My first walk along the seafront since last September was a gusty one. There's a lot of air down there on a day like today. Which I thought was a good, contrived way of introducing the idea of wind instruments - Ensemble Concertante are four clarinets, which I don't see often among the piano, violin, cello and vocal music.
They began with an arrangement of the first movement of William Boyce's Symphony no. 1. Wonderful. I must upgrade my old cassette to a CD, it's been that long since I listened to him. Baroque decoration in four parts. I wouldn't have minded the whole symphony but Ensemble Concertante offer variety and the programme moved on.
The French Suite by Yvonne Desportes was recognizably that, and C20th and thus 'impressionistic' in its evocation of light, and perhaps Ravel. During sunlight, at lunchtime, the stained glass casts its colours onto the stone wall but the music
caught it better than my camera did.
At times, in different ways, both this and the Khasene March evoked Sidney Bechet's 'enormous yes' without the group quite moving into the jazz that their instruments do the flailing bits of so well.
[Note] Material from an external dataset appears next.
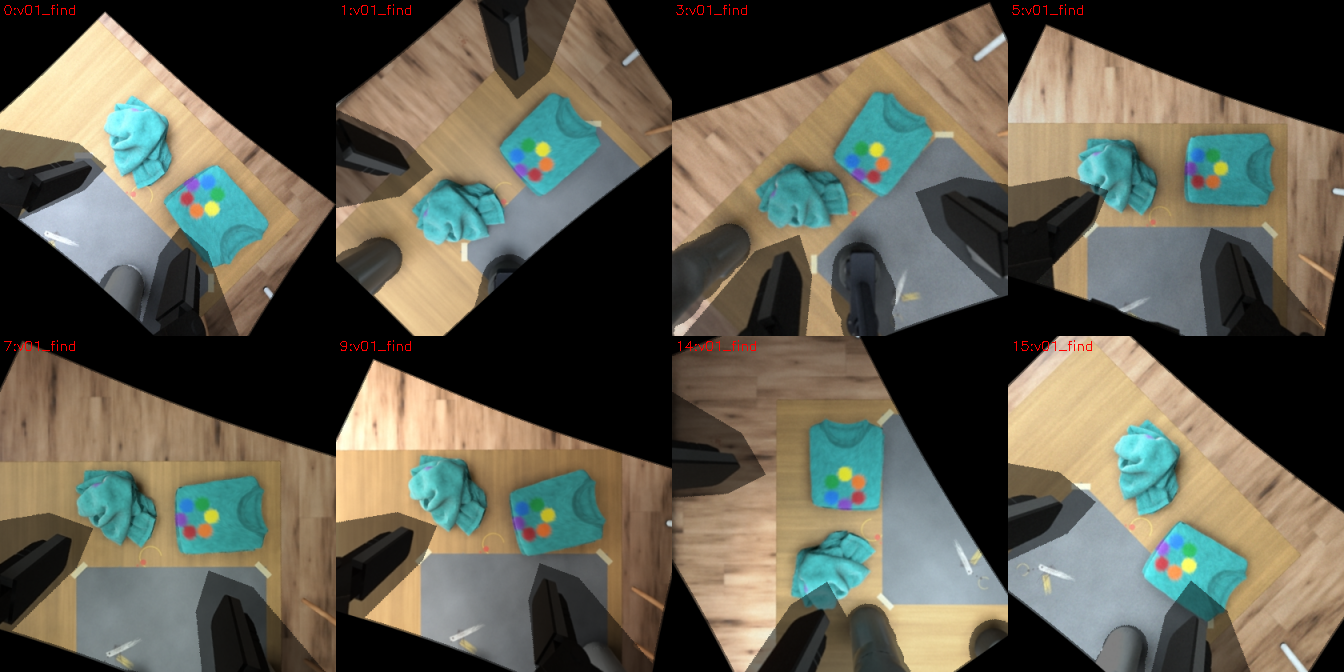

And the big one was a bass clarinet not a saxophone's uncle.
The composer Matthew Holloway was there to hear his Scherzo, more contemporary, stop-start and proof enough that the Ensemble are ensemble, with excellent timing and togetherness.
We were kindly put out of our anxities about where we had heard one of the two Gounod pieces before, Marche funebre d'une marionette, and the answer was Hitchcock Presents. Such was the blend of musical genres and between known and new.
The Dansa Latino di Maria del Realby Patrick Hiketick wasn't quite as Latin as the French Suite was French but provided a salsa finale to complete a real excursion into the potential of what is a lightly niche instrument but, wait, tonight's concert on the wireless is Brahms and Stephen Hough and all clarinet so perhaps it's World Clarinet Day and I didn't know.
After the morning wind and the lunchtime sunlight, it was quite severely raining at leaving time so a few minutes of stained glass and remembering George Villiers, 1st Duke of Buckingham, who was assassinated a few yards up the road in 1628, was enough to wait for it to stop, do my bit as a typical Southsea Remain Waitrose customer and come home to see the fruits of my best investment decision of the week- not to put the life savings on Paisley Park in the Stayers Hurdle. Swerving horse racing is saving me a fortune.
Thanks very much to Ensemble Concertante for an enlightening performance and Portsmouth Live! for being there. Maybe we can have the whole Boyce symphony one day.